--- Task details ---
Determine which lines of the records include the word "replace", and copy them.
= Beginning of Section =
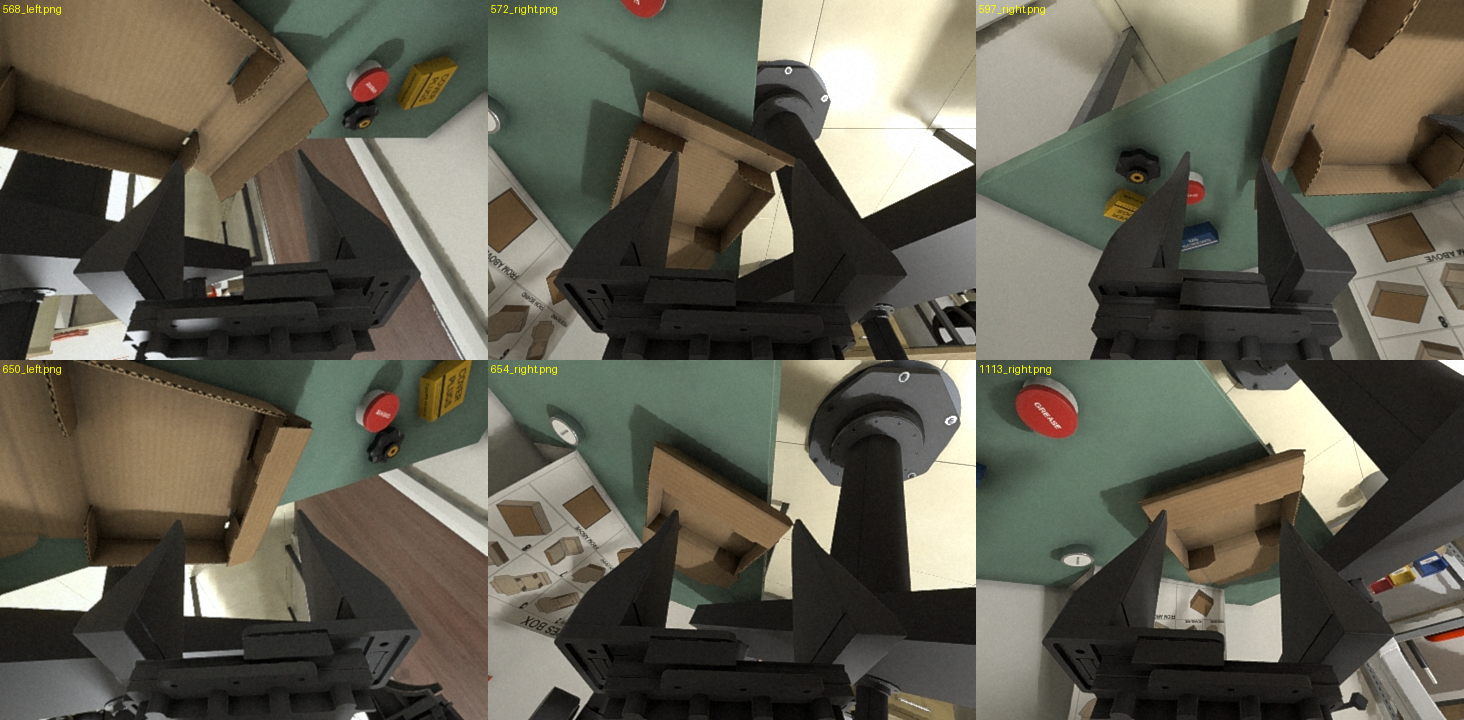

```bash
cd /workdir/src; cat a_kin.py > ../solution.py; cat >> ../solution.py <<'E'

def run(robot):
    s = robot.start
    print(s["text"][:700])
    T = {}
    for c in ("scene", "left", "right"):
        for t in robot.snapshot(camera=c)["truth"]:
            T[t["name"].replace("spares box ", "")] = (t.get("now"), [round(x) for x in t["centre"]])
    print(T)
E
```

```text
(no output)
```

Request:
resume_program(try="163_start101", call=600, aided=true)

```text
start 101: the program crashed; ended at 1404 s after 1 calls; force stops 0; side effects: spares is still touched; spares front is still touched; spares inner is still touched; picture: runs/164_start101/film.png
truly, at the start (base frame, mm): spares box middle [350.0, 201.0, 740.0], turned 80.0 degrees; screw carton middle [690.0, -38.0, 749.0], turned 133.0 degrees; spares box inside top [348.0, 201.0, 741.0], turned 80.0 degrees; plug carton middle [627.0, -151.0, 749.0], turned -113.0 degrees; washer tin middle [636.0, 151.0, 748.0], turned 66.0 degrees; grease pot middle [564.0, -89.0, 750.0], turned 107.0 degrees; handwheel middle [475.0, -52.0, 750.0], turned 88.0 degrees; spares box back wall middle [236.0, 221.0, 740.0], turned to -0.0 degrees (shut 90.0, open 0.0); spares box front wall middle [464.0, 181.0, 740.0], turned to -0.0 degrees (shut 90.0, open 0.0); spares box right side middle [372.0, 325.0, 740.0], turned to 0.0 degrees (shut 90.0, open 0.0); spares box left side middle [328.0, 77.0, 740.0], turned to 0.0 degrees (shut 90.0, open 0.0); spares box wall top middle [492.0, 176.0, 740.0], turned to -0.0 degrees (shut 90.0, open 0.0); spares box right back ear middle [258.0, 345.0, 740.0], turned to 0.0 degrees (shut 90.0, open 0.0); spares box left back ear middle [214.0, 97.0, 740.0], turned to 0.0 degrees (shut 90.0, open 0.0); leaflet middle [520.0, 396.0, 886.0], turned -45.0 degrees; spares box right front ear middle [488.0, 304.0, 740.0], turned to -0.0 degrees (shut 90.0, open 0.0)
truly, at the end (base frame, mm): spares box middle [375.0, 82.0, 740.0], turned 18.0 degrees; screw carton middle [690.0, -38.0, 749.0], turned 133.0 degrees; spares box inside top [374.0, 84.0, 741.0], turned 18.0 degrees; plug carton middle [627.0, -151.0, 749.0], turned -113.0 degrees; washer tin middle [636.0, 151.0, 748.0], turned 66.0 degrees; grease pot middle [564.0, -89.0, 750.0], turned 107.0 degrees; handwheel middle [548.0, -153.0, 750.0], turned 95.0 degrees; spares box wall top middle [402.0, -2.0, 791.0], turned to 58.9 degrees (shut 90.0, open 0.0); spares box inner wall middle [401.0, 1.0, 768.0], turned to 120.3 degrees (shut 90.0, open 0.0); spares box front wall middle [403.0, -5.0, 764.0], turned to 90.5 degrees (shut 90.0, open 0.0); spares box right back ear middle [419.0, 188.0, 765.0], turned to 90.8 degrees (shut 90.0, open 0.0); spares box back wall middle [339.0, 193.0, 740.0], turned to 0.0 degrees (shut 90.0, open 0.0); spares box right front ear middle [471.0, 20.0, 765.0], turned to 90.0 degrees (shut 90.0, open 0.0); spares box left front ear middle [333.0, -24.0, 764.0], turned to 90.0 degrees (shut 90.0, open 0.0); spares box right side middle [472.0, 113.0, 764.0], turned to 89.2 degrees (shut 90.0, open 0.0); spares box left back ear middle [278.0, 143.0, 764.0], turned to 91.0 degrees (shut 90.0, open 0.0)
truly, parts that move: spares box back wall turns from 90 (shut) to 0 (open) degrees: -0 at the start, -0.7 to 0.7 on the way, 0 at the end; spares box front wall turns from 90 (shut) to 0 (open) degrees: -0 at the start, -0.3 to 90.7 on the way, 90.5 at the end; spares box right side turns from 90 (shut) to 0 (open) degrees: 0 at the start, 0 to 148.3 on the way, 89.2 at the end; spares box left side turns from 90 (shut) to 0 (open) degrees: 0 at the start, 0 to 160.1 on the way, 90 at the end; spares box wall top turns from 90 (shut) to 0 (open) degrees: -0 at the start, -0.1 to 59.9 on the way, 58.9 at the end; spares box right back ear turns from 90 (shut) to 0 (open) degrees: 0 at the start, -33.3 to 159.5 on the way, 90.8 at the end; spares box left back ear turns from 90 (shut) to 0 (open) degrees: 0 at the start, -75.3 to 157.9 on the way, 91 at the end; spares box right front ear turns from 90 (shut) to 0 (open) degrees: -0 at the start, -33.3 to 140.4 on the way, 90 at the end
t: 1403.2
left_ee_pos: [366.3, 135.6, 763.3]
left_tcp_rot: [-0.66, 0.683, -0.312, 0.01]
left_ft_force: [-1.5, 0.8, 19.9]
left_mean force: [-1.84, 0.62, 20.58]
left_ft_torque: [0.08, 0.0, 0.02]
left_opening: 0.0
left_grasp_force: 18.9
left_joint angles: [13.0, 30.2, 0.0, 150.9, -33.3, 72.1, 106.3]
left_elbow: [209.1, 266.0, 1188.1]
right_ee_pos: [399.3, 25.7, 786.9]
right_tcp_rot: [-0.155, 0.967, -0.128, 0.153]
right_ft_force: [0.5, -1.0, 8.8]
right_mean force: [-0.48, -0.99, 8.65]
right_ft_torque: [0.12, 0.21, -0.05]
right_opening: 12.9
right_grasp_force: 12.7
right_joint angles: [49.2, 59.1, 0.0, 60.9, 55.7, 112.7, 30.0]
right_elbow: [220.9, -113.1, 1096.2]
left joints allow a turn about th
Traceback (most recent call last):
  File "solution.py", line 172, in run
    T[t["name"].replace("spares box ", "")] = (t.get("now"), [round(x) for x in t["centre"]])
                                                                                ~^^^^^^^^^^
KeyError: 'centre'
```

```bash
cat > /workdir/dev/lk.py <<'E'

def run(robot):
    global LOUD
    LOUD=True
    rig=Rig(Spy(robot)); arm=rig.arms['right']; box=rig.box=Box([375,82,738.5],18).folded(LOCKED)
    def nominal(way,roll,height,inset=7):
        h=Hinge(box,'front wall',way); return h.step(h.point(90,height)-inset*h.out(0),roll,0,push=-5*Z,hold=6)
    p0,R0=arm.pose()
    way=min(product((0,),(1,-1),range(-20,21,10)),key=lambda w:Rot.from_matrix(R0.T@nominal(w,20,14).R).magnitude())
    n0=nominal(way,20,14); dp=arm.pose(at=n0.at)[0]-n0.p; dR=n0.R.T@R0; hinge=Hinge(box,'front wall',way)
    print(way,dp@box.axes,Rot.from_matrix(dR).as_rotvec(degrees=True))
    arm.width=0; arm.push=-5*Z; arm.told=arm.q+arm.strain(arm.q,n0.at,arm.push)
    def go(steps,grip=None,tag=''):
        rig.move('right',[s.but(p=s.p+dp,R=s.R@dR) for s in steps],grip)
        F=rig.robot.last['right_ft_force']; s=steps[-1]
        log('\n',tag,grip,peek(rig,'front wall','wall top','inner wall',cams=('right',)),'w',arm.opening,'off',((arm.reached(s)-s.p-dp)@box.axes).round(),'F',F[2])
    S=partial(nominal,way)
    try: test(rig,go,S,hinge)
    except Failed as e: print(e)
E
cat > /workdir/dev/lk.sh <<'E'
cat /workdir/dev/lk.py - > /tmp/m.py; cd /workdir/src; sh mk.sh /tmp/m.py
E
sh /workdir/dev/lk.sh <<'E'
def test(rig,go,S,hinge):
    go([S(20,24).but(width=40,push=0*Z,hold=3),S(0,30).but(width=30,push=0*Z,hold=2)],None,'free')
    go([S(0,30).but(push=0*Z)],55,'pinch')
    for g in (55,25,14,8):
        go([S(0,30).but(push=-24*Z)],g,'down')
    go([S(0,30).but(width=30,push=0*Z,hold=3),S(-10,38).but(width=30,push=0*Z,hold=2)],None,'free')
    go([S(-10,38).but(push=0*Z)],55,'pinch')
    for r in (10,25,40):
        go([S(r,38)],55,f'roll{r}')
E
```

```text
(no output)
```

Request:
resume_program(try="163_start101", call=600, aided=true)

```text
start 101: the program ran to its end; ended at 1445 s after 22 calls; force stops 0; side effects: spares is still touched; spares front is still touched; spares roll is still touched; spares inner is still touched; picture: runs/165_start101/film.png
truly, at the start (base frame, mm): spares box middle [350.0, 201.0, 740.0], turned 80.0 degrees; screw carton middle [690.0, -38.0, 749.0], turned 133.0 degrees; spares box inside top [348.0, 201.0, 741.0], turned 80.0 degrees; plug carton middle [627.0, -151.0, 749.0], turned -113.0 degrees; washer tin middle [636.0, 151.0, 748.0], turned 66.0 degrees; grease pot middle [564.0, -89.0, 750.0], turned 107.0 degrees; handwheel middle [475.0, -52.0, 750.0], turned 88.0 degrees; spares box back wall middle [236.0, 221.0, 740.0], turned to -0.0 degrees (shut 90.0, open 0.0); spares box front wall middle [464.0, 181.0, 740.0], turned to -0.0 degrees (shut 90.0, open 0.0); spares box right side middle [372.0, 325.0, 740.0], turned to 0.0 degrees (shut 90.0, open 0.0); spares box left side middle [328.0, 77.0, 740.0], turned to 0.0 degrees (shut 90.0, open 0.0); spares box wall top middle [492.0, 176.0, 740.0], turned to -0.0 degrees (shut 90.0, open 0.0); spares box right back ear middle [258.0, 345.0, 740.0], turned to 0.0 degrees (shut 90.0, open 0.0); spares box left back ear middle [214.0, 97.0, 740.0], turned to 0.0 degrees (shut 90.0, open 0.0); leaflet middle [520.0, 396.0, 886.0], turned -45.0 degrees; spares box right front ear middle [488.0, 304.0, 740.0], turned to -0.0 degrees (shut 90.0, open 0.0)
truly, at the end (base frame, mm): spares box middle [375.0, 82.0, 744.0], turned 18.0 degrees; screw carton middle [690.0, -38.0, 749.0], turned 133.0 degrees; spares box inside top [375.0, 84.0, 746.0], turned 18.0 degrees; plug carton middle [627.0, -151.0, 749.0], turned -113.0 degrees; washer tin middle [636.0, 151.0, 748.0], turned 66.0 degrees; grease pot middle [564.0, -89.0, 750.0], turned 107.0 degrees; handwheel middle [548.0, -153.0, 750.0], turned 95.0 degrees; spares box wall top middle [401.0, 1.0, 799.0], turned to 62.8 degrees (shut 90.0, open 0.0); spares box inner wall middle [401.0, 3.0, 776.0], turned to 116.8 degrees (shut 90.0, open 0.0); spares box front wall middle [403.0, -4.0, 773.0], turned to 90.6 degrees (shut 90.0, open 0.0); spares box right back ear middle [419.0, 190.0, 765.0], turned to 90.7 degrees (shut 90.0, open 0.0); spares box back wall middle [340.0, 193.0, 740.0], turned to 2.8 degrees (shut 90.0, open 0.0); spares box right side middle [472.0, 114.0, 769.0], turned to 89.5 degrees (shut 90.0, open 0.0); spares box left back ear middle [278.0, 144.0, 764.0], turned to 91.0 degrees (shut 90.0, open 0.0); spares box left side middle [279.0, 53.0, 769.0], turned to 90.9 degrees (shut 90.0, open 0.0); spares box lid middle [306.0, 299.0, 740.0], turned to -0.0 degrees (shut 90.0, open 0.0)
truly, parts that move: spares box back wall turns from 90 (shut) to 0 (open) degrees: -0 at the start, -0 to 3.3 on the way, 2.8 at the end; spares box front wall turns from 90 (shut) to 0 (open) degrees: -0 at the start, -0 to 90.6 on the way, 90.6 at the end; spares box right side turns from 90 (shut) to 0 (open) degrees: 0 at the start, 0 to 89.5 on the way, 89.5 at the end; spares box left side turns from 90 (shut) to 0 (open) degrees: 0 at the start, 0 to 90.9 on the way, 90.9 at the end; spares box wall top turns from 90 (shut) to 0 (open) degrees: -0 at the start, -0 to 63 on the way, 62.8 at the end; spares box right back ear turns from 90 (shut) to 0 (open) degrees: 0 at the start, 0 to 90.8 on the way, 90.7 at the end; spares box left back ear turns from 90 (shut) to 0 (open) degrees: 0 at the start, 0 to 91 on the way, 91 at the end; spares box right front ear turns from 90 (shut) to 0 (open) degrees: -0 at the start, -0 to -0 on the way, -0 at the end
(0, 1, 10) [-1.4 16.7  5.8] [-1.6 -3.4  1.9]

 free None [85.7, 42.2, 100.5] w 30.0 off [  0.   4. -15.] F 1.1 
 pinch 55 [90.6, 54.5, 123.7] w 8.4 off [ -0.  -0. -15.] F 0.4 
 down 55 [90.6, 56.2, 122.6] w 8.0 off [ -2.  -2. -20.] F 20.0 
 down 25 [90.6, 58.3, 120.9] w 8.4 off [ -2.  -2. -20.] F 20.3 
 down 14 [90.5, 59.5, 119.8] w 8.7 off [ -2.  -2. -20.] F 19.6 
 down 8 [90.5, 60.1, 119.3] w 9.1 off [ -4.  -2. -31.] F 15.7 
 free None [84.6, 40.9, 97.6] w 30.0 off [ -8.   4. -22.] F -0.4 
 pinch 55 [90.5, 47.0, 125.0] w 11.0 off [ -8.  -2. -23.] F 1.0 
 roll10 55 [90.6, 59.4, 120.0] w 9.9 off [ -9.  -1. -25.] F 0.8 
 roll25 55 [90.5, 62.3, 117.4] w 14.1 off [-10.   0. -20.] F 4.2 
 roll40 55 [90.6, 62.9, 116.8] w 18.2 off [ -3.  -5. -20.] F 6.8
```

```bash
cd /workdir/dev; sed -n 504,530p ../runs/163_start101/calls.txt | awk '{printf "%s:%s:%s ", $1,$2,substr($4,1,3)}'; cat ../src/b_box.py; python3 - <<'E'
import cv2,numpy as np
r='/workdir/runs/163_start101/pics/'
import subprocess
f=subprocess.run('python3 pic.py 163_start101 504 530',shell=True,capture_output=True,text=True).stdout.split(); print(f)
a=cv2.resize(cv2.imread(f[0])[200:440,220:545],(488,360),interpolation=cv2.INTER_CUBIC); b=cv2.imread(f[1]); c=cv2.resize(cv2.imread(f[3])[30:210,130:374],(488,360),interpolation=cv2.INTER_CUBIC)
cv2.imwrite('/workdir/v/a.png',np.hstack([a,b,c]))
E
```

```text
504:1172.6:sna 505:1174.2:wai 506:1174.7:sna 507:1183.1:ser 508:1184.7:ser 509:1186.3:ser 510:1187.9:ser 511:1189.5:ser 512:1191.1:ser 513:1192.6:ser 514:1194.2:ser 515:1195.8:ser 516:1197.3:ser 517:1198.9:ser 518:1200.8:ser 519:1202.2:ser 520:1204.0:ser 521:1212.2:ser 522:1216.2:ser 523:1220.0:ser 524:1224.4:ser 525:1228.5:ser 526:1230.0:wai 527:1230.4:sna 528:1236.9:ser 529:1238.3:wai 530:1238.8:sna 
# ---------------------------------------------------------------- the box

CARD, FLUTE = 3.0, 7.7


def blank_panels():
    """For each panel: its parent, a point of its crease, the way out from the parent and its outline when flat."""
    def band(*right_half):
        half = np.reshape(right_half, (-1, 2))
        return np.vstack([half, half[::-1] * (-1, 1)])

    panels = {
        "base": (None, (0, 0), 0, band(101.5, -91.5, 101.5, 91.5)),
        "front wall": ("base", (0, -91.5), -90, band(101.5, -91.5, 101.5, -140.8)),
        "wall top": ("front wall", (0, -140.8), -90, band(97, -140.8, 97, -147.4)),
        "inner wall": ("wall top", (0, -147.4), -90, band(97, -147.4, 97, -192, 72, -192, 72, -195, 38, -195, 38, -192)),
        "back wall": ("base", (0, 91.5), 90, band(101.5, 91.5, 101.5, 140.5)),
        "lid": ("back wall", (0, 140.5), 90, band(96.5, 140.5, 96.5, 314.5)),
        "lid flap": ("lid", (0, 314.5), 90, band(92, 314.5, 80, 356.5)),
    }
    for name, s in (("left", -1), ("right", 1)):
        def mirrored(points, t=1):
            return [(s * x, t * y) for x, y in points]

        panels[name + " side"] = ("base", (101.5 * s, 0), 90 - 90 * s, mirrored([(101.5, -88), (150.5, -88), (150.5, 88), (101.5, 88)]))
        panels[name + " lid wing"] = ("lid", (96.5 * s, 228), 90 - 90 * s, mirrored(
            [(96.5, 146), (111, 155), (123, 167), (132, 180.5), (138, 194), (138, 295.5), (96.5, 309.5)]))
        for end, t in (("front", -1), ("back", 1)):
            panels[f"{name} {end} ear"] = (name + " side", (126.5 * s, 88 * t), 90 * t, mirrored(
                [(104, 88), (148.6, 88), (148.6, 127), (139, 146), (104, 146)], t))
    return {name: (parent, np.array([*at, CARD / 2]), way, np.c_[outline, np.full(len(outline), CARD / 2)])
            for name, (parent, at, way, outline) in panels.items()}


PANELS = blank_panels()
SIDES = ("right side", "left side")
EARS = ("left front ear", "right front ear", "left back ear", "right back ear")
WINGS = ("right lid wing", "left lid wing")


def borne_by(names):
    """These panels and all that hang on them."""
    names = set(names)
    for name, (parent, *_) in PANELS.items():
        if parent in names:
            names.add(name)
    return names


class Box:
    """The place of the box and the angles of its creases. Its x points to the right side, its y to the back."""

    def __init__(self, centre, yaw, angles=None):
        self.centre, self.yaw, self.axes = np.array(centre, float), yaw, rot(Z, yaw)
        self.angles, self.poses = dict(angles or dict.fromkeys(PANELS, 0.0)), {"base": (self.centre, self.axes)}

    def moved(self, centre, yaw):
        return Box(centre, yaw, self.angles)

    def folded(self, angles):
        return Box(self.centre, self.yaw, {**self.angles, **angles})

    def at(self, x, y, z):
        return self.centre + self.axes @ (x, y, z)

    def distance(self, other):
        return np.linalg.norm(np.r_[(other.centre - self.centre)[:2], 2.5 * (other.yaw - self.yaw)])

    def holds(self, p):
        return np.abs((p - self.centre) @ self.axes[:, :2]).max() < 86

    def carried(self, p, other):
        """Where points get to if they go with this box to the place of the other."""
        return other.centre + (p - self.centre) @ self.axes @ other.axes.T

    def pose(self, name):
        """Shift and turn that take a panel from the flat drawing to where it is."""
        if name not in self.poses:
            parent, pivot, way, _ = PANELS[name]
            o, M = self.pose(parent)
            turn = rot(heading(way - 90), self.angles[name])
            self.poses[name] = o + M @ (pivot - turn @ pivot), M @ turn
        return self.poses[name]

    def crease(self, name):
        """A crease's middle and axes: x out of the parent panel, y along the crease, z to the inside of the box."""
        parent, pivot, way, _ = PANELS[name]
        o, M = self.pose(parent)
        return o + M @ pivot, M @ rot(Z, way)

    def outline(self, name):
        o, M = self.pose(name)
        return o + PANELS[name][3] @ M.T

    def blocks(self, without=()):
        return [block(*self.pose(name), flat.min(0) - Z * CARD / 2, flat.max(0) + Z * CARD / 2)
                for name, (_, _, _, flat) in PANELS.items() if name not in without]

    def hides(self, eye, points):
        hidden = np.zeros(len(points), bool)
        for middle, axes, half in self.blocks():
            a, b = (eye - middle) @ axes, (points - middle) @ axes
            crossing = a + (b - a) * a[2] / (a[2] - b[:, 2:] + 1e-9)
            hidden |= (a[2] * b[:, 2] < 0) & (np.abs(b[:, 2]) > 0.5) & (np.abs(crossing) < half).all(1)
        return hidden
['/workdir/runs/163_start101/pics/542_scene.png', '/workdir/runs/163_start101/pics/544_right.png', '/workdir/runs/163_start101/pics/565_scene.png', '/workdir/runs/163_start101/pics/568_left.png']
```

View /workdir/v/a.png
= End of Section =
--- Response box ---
            T[t["name"].replace("spares box ", "")] = (t.get("now"), [round(x) for x in t["centre"]])
    T[t["name"].replace("spares box ", "")] = (t.get("now"), [round(x) for x in t["centre"]])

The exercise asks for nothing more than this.